Well, no need to defend it, I don’t think. But here’s another moral to the story: Without a doubt, a younger generation of musicians in recent years have radically upped the ante, as players, songwriters and real musical imaginers. The Mars Volta are 100 times the band that Metallica ever was, not just technically but in terms of artistic ambition. There is something undeniably thrilling about any group of young musicians who are so focused on what they’re doing, so fucking into it, and you’re hearing it and grasping that what they’ve accomplished has taken an enormous amount of work—discipline—and they’re carrying it out with precision and guts. That the Mars Volta play the fuck out of these well-constructed and amazingly shaded pieces is just plain inspiring.
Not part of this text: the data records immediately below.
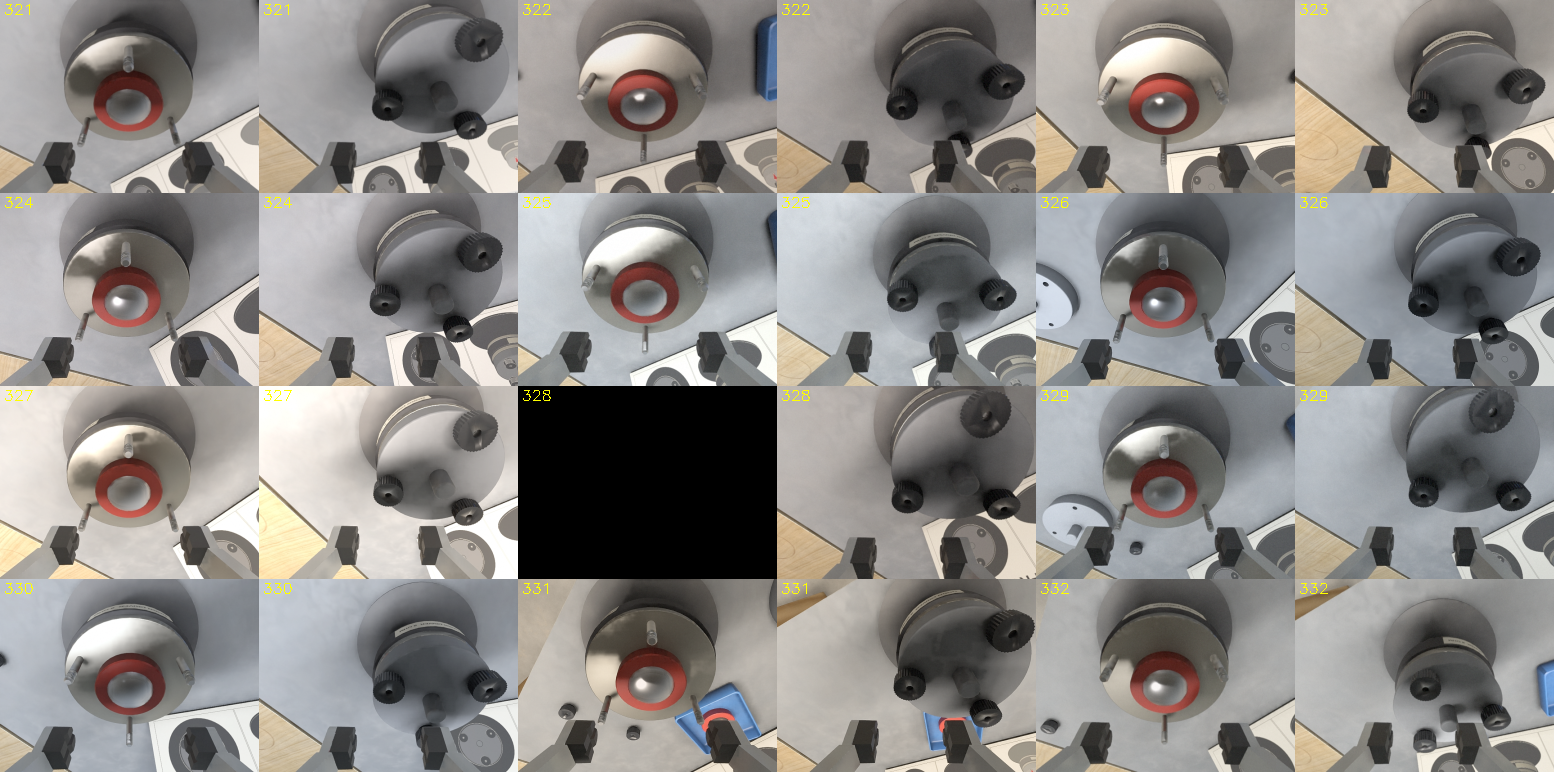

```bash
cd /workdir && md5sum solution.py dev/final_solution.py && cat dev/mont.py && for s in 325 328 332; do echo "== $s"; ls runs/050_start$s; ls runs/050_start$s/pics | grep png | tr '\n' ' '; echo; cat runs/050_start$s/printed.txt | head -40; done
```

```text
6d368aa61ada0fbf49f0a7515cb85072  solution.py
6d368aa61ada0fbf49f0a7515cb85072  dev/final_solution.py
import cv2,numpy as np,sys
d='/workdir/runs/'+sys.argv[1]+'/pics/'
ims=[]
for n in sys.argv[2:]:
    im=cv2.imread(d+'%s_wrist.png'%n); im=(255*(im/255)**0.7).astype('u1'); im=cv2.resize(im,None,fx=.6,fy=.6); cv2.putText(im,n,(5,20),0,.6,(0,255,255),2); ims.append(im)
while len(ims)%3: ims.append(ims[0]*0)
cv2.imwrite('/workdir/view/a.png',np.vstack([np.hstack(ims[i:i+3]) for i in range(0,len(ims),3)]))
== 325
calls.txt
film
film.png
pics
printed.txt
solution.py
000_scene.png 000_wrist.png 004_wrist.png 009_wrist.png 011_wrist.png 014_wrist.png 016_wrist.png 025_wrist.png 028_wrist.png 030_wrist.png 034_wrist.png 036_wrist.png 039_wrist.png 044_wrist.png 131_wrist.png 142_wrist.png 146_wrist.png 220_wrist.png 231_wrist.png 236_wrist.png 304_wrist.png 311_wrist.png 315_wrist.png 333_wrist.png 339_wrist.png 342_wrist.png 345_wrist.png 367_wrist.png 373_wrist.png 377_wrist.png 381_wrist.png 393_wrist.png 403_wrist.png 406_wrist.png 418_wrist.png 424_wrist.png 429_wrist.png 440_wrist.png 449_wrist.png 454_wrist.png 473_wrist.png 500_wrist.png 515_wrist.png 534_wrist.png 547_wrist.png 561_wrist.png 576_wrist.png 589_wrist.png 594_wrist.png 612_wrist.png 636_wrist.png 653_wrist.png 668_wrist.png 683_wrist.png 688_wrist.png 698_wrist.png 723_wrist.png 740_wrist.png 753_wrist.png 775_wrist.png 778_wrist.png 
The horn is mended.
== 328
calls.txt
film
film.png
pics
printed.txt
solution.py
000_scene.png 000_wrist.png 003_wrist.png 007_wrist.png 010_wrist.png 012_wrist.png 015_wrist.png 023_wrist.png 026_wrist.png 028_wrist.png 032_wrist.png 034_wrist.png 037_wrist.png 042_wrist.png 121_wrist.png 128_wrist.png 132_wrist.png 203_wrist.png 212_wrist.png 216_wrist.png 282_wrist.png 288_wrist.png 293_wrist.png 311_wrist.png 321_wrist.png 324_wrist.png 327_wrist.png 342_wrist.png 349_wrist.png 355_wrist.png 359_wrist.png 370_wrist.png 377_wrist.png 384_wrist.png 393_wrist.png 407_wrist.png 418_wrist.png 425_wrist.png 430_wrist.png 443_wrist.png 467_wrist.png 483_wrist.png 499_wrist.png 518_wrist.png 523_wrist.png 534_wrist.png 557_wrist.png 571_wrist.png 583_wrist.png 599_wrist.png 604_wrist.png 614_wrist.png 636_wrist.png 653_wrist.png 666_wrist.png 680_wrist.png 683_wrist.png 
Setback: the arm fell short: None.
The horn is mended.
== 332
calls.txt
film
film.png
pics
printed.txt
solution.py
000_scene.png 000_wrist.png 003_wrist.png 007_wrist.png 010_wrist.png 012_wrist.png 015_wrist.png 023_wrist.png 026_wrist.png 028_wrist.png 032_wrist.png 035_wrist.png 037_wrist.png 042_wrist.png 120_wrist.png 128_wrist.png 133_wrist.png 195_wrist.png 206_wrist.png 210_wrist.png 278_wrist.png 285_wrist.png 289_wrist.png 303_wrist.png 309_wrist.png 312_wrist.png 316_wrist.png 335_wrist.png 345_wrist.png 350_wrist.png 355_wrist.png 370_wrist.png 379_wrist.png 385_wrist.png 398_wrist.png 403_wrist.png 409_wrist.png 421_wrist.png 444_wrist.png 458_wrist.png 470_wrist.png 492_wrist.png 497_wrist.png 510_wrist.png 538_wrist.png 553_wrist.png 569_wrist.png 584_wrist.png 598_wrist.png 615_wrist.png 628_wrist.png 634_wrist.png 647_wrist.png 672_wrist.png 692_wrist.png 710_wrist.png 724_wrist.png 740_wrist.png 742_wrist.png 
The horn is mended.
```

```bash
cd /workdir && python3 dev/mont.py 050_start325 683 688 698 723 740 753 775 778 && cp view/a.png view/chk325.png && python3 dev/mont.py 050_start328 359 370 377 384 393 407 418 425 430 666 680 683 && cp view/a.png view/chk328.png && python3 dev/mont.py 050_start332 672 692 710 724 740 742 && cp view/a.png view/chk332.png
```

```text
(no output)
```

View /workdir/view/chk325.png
You hear a lot of “serious” musicians going on about the importance of paying attention to the space between the notes. Fact is, some music depends a lot on cramming in every note you’ve ever heard, in a desperate, obsessive, mad rush. The Mars Volta, like other young musicians, shouldn’t worry too much about the space between notes. At this point, like Magma, they do what they do because, sounds like, it’s what they were put here on Earth to do. Which gives us the opportunity to say, “Whew. The fuck was that?”